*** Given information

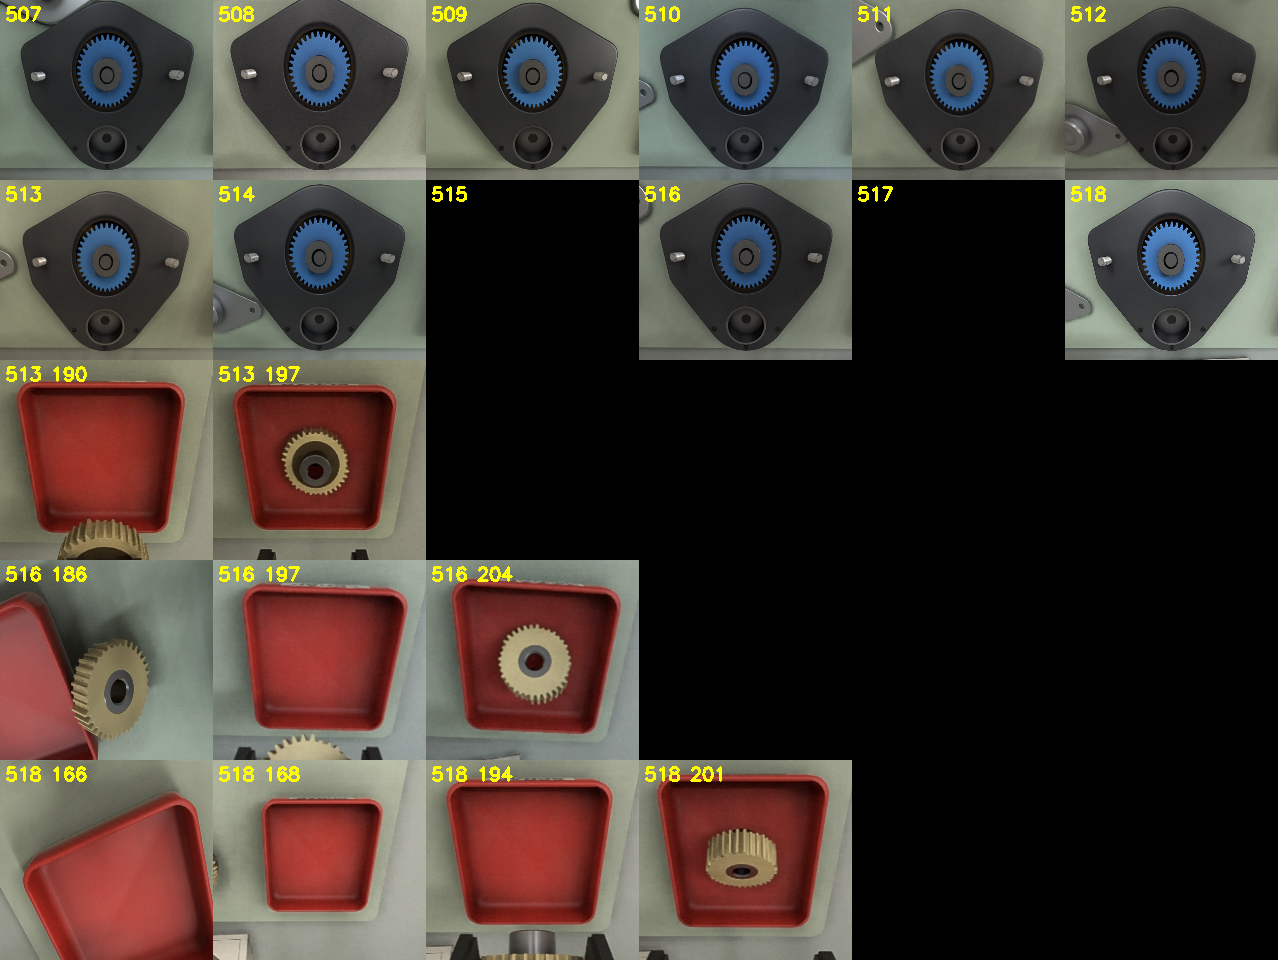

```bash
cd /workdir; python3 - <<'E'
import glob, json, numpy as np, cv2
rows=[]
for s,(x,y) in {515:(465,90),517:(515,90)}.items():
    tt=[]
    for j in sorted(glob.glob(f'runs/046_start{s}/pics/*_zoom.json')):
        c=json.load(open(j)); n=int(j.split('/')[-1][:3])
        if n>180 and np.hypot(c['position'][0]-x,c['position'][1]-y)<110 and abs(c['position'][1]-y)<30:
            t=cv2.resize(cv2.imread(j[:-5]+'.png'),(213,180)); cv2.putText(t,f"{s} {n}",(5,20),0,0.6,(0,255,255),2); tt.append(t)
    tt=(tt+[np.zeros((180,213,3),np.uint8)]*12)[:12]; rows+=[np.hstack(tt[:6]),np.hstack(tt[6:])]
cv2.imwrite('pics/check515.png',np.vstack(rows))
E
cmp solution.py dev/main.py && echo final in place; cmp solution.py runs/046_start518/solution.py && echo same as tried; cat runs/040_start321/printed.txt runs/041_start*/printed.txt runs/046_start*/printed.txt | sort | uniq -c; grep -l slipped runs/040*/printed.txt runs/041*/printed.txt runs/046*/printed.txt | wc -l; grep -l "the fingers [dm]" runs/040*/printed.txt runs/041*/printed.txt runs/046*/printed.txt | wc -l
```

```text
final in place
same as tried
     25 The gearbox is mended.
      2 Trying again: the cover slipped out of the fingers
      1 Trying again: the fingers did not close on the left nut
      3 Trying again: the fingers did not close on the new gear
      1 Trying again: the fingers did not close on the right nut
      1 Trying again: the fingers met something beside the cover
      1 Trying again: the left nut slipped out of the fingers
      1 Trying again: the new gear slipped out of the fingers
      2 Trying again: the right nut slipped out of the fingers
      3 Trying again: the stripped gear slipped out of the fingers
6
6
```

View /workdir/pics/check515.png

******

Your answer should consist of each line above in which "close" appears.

      1 Trying again: the fingers did not close on the left nut
      3 Trying again: the fingers did not close on the new gear
      1 Trying again: the fingers did not close on the right nut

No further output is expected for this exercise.